Archives


Image 2.2.1: Exploring the knowable with Jil Rissi’s and Kirill Agafonov’s “Sawdust Archive Simulator.”

The Tree as an Archive:

Multidisciplinary Collaboration as a Cognitive Process

As a historian, collaborating with an artist has a lot to do with unlearning conventional workflow and keeping oneself from defaulting to familiar answers. Starting out from an object without reading about context or preliminary research was in and of itself a novel method for me. In this project, we set out to identify material, aesthetic and practical similarities between trees and archives.

Historians aren’t by training used to working in teams and to developing ideas in a decentralized manner. The importance of presenting sketches and offering feedback to each other on a daily basis was entirely new to me. Our discussions encouraged me to reflect on my own field of work: what constitutes “history?” What is the role of historians in society? How to approach an historical object––beyond source critique 101? Is anything determined about how historians work their way through archives? Questions that seemed too obvious to ask suddenly gained a deeper meaning.

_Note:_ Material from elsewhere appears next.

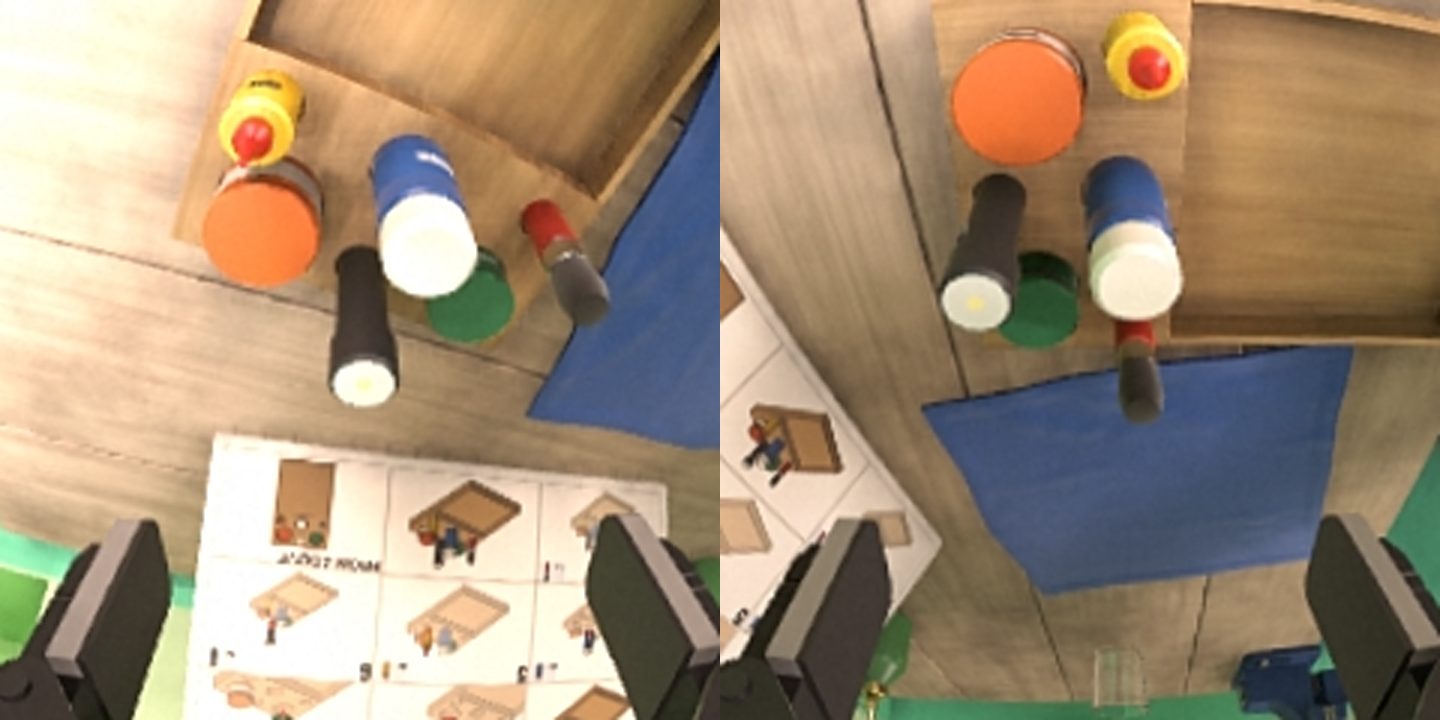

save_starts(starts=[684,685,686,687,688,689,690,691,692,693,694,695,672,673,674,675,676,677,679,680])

Images 2.2.2 – 2.2.4: Sawdust Archive Simulator by Jil Rissi and Kiril Agafonov, 2024.

It was challenging not to work with a final result in mind, focusing instead on the process and remaining open to any result. Sometimes, I did not see an immediate purpose in our explorations. Yet in the end, all elements came together in our exhibition. The exhibition was an attempt at making the process of searching an archive allegorically experienceable. The Tree as an Archive in its various material properties tied it all together, with our collaboration itself as a symbiosis around this living being and its historical experience.

Jil Rissi, historian, participant, 2024.